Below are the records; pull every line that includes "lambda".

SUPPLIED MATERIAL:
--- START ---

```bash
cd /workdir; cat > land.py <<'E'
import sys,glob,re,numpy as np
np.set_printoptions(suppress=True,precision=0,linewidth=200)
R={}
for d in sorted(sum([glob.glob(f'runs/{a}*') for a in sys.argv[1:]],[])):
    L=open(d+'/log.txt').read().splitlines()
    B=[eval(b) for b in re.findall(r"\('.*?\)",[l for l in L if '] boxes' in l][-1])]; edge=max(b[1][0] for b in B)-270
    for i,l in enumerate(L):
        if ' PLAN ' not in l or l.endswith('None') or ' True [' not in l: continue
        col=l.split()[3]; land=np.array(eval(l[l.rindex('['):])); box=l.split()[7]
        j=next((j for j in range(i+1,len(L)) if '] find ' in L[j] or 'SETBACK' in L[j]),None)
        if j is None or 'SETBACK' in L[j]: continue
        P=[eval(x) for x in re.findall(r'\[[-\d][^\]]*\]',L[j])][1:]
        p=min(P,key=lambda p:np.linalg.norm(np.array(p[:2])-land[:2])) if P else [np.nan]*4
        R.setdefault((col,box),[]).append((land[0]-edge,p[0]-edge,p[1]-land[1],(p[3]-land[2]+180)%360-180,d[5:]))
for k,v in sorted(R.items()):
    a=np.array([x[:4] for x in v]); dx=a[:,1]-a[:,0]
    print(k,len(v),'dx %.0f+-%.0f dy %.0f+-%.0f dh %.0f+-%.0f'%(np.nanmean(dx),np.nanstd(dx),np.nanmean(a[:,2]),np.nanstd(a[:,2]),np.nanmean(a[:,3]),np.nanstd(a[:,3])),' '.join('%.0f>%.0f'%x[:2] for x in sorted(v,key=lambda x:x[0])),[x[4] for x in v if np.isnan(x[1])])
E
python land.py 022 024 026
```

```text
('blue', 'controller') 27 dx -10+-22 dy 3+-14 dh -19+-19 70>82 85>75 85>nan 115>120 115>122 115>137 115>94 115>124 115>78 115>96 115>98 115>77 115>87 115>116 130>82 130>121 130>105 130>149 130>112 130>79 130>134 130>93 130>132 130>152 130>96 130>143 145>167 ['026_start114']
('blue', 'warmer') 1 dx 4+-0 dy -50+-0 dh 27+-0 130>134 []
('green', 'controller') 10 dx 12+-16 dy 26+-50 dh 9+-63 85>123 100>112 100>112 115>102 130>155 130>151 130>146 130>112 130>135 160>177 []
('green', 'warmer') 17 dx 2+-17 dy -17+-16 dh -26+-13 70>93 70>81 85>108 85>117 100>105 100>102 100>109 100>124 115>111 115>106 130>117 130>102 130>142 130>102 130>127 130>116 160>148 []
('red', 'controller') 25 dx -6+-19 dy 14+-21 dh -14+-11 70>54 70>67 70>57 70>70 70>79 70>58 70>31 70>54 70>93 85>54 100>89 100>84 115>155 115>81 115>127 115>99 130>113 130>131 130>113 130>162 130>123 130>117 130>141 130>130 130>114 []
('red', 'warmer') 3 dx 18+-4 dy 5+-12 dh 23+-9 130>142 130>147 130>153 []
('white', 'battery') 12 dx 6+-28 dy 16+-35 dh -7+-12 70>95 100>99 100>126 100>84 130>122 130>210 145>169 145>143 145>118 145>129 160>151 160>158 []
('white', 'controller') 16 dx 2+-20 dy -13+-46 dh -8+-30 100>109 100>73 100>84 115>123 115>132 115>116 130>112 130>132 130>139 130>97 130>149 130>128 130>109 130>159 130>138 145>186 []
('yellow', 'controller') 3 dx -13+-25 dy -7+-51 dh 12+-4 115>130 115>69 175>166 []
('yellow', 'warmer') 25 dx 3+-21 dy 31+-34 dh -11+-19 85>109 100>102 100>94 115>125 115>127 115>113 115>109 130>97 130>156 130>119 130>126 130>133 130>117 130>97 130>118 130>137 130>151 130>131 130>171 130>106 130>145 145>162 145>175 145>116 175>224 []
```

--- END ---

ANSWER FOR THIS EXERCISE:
        p=min(P,key=lambda p:np.linalg.norm(np.array(p[:2])-land[:2])) if P else [np.nan]*4
    print(k,len(v),'dx %.0f+-%.0f dy %.0f+-%.0f dh %.0f+-%.0f'%(np.nanmean(dx),np.nanstd(dx),np.nanmean(a[:,2]),np.nanstd(a[:,2]),np.nanmean(a[:,3]),np.nanstd(a[:,3])),' '.join('%.0f>%.0f'%x[:2] for x in sorted(v,key=lambda x:x[0])),[x[4] for x in v if np.isnan(x[1])])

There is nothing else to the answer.